Location: Produce Safety and Microbiology ResearchTitle: MALDI-TOF-TOF tandem mass spectrometry (MS/MS) for rapid top-down proteomic identification of bacterial proteins and toxins
Submitted to: Meeting Proceedings
Publication Type: Proceedings
Publication Acceptance Date: 1/3/2018
Publication Date: 1/23/2018
Citation: Fagerquist, C.K. 2018. MALDI-TOF-TOF tandem mass spectrometry (MS/MS) for rapid top-down proteomic identification of bacterial proteins and toxins. Meeting Proceedings. In: Application to the Clinical Lab 2018. January 21-25, 2018, Palm Springs, CA.

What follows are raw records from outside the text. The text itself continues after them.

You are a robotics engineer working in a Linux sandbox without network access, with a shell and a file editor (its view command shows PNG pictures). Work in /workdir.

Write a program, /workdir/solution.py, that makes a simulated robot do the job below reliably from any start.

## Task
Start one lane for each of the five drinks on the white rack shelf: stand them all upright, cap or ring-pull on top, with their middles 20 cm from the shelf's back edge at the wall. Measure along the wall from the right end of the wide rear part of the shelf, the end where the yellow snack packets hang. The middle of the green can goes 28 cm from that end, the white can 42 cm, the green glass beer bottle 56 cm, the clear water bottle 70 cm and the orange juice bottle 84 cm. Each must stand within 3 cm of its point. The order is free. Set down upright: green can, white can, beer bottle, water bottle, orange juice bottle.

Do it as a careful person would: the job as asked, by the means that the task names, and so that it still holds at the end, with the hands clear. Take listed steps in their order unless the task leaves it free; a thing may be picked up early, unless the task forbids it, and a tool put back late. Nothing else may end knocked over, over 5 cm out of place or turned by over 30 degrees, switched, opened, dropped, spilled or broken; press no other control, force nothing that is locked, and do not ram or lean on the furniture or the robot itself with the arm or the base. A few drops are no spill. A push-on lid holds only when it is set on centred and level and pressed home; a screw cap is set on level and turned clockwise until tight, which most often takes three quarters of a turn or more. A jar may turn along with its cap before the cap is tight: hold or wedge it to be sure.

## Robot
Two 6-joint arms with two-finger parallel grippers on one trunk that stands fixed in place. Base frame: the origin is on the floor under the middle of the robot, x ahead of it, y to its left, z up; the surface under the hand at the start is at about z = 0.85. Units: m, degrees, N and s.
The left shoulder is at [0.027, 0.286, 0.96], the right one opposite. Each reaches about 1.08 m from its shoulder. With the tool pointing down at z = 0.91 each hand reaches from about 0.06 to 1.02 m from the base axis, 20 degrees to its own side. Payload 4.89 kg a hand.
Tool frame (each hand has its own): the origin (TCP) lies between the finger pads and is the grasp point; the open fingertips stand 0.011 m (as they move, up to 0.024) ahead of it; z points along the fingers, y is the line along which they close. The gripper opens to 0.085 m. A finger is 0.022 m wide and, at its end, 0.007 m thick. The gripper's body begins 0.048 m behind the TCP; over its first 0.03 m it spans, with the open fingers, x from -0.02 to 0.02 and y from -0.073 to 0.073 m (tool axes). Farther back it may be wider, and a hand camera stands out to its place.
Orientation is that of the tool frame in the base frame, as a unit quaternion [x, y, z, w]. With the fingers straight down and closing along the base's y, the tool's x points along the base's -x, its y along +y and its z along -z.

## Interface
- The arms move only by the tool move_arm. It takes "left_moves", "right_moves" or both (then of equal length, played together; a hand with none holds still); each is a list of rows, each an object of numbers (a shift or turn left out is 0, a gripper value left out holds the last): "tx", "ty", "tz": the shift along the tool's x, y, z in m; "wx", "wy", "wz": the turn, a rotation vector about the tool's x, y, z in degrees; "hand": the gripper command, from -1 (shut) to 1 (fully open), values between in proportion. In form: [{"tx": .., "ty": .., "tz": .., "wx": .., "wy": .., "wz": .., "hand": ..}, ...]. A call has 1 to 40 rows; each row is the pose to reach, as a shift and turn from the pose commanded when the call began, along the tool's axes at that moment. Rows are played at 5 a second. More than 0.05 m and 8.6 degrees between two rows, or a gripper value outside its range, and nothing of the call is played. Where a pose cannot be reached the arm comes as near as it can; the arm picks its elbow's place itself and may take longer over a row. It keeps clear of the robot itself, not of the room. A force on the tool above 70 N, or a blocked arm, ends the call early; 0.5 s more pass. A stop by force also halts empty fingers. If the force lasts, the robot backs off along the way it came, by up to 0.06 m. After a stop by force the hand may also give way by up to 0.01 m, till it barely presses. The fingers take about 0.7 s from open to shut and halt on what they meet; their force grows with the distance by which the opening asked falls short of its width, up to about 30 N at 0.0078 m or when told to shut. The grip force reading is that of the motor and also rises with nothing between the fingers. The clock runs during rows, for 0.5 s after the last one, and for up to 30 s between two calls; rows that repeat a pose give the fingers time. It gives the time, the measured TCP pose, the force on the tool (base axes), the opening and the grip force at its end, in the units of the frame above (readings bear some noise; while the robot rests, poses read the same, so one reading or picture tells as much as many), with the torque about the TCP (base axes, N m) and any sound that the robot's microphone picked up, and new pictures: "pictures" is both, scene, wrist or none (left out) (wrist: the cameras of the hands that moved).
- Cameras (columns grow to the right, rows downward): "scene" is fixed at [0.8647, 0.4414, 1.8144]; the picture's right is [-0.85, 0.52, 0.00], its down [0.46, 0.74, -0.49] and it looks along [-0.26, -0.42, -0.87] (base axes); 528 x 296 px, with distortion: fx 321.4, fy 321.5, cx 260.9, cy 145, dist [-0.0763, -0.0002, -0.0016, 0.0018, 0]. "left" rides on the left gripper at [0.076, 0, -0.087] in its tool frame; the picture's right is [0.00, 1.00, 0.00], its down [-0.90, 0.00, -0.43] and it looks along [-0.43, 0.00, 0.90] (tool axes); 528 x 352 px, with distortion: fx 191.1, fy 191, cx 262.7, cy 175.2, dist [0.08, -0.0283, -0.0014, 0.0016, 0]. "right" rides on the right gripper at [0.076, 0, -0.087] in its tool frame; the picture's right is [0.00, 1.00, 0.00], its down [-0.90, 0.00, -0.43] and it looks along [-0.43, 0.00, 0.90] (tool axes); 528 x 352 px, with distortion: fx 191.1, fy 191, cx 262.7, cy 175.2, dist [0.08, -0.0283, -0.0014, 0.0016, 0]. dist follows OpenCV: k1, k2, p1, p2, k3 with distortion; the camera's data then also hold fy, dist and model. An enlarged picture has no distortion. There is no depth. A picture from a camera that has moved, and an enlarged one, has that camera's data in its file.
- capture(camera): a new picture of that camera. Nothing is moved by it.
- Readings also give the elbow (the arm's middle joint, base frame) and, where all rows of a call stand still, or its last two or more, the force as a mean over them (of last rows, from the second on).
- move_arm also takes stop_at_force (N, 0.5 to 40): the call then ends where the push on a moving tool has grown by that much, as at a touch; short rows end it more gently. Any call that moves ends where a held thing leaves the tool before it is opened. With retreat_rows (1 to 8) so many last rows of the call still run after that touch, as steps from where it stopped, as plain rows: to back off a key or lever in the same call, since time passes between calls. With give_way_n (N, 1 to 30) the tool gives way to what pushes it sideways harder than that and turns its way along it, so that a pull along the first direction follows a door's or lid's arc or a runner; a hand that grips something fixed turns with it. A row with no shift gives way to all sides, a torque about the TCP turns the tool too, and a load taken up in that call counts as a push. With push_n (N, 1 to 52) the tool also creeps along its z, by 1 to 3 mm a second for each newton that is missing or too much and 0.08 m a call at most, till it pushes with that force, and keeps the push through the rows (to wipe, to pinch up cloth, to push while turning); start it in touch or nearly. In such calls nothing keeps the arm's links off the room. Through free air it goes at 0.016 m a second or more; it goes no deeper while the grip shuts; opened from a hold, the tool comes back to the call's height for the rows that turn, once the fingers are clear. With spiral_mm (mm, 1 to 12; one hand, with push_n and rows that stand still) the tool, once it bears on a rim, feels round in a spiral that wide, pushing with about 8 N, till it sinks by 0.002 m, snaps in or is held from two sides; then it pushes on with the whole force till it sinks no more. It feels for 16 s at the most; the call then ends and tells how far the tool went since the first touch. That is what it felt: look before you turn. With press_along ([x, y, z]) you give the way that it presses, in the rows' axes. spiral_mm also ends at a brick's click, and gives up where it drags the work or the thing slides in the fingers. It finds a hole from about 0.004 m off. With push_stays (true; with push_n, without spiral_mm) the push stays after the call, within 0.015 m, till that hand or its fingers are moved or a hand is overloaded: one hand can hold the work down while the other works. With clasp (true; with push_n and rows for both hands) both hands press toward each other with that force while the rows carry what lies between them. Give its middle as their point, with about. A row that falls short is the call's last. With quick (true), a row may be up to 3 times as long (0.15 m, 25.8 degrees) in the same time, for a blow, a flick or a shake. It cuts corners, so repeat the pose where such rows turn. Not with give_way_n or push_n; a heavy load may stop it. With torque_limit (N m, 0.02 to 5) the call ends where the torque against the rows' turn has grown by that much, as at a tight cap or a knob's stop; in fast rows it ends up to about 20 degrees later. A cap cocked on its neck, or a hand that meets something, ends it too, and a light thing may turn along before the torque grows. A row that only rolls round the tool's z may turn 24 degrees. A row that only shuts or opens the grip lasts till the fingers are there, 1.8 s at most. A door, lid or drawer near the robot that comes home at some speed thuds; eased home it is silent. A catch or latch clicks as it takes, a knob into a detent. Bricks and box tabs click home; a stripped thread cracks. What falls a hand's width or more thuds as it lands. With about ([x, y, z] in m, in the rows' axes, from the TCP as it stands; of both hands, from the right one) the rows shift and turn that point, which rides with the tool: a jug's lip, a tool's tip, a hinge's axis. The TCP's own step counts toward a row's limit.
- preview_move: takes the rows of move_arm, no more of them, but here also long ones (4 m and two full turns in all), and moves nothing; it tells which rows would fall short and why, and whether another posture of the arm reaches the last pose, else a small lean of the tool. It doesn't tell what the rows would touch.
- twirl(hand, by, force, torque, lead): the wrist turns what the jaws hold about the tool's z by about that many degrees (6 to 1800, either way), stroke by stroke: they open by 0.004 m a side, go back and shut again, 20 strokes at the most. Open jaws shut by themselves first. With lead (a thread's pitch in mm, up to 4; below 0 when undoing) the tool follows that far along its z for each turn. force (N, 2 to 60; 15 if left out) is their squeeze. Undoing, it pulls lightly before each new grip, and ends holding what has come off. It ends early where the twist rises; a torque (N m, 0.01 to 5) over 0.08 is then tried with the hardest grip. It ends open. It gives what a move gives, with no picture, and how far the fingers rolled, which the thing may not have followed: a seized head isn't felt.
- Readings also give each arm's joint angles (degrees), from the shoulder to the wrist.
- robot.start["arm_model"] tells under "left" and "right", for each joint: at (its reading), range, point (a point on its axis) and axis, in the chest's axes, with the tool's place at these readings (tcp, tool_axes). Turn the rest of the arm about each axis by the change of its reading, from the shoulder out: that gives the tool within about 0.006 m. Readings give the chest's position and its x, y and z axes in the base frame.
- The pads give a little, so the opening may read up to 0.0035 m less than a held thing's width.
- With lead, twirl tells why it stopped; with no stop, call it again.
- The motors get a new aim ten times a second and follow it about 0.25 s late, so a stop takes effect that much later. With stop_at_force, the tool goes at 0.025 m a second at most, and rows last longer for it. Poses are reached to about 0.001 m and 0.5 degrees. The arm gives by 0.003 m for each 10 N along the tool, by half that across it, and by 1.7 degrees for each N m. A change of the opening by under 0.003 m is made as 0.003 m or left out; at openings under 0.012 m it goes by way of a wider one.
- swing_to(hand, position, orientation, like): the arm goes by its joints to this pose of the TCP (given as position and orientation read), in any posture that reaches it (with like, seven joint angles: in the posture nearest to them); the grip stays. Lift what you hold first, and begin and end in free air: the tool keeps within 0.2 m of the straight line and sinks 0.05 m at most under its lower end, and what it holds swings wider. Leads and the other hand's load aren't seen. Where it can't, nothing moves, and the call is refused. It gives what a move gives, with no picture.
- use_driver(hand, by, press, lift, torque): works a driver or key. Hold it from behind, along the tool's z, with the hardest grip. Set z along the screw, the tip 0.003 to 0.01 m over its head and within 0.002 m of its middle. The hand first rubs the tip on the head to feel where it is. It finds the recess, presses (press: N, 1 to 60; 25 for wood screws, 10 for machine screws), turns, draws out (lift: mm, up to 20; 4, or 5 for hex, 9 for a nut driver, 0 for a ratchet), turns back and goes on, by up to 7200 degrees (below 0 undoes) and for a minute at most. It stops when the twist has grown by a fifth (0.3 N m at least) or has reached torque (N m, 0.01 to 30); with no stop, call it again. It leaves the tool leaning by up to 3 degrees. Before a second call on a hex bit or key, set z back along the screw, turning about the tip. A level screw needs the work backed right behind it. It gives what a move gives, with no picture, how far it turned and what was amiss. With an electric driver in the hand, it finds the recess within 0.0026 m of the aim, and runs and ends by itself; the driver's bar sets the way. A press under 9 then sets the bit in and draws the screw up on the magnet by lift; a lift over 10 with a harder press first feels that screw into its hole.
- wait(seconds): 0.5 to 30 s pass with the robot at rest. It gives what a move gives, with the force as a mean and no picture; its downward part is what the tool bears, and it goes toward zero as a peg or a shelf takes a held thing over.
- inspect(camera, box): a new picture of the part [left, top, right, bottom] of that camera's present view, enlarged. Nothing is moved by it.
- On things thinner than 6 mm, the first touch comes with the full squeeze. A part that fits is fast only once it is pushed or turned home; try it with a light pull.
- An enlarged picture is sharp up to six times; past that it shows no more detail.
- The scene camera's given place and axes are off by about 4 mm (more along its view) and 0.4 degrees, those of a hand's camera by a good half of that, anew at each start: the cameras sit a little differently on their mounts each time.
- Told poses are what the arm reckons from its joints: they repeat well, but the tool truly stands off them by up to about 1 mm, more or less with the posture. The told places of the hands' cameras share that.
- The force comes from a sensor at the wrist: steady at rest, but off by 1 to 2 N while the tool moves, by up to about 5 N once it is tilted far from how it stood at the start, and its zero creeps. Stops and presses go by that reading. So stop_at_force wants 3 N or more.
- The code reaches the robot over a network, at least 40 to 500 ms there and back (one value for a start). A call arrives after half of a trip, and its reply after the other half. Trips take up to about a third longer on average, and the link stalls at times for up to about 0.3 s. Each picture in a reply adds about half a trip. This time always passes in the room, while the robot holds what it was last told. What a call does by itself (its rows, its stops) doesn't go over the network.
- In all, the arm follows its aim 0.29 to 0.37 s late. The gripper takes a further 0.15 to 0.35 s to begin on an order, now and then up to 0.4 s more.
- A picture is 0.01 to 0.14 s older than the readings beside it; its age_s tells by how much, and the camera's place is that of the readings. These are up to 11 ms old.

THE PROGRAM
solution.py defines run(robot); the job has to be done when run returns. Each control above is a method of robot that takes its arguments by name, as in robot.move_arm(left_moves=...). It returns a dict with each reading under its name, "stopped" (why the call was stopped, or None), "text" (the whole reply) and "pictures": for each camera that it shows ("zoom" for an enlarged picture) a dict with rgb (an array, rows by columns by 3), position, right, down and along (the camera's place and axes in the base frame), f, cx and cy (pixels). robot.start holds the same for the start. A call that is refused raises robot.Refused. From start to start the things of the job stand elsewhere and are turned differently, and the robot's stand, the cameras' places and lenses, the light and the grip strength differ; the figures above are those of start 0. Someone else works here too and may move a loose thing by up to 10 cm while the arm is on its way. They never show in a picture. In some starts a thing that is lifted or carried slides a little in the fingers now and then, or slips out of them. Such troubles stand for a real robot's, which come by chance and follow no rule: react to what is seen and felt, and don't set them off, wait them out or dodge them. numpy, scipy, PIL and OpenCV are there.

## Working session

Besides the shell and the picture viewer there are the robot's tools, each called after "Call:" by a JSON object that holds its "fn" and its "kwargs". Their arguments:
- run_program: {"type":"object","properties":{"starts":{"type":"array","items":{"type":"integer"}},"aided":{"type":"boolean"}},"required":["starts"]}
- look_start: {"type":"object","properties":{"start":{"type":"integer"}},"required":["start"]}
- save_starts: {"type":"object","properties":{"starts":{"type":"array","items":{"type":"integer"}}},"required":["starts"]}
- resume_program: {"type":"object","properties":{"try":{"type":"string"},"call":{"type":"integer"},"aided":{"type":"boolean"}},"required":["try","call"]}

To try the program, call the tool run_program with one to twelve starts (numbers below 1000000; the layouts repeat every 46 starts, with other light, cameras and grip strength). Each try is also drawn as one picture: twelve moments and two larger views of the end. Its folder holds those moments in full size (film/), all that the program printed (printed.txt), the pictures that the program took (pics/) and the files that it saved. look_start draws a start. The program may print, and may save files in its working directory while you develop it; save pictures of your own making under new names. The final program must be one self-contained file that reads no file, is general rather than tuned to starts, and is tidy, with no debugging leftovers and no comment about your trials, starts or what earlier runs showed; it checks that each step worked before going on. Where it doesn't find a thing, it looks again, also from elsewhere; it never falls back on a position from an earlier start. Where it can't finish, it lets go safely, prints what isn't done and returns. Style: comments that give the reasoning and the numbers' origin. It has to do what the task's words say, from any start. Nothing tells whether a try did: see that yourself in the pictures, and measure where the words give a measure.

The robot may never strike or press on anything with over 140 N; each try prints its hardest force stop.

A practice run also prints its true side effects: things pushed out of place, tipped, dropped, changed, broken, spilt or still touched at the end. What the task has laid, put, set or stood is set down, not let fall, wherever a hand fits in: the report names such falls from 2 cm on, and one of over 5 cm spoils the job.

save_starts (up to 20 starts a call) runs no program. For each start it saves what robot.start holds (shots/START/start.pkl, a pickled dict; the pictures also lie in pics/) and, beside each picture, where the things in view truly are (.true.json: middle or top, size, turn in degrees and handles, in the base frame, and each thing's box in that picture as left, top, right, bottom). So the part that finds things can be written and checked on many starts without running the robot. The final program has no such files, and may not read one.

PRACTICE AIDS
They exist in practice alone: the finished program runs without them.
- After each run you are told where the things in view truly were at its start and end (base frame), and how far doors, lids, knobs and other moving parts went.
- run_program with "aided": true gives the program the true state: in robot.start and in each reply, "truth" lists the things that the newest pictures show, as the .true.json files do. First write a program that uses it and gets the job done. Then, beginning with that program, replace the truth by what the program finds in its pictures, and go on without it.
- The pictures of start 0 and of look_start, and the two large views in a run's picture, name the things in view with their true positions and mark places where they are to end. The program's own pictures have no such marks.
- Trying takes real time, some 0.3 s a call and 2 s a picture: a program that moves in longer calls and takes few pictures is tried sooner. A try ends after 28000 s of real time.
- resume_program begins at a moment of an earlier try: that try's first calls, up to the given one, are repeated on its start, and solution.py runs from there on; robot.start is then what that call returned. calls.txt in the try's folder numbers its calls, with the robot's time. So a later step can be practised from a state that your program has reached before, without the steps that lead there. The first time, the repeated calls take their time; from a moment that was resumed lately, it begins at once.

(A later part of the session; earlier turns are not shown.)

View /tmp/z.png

Technical Abstract: Matrix-assisted laser desorption/ionization time-of-flight mass spectrometry (MALDI-TOF-MS) has found significant utility in the rapid identification of clinically important bacterial microorganisms. It is now in use worldwide in hospitals, central strain repositories/collections and research labs. Data analysis involves use of pattern recognition algorithms incorporated into software that rapidly identify/differentiate bacterial microorganisms by comparison of the MS “fingerprint” of an unknown microorganism to a database of known microorganisms. The ionized biomolecules that collectively constitute a MS “fingerprint” are not themselves identified by this approach, however the profile of ion peaks generated allows identification of the microorganism. The taxonomic resolution of this technique is dependent on the variability of the mass-to-charge of the biomolecule ions being detected across genus, species, sub-subspecies and strains. Beyond taxonomic identification, practitioners also need information about a bacterial strain such as its potential virulence (e.g. toxins) and antibiotic resistance factors. Although whole genome sequencing (WGS) can provide much of this information, it can only indicate which genes are present not whether they are expressed or under what conditions. MALDI-TOF-TOF tandem mass spectrometry (MS/MS), an extension of MALDI-TOF-MS, allows not just detection of ionized biomolecules but also isolation and fragmentation leading to identification of specific biomolecules thus providing information about pathogenicity or antimicrobial resistance. If the biomolecule is a protein, a top-down proteomic approach can leverage the ever-increasing amounts of genomic information from WGS by comparing MS/MS fragment ions to in silico fragment ions (derived from WGS) allowing identification of the protein as well as the source microorganism. This lecture will discuss in detail the technical issues involved in such an analysis.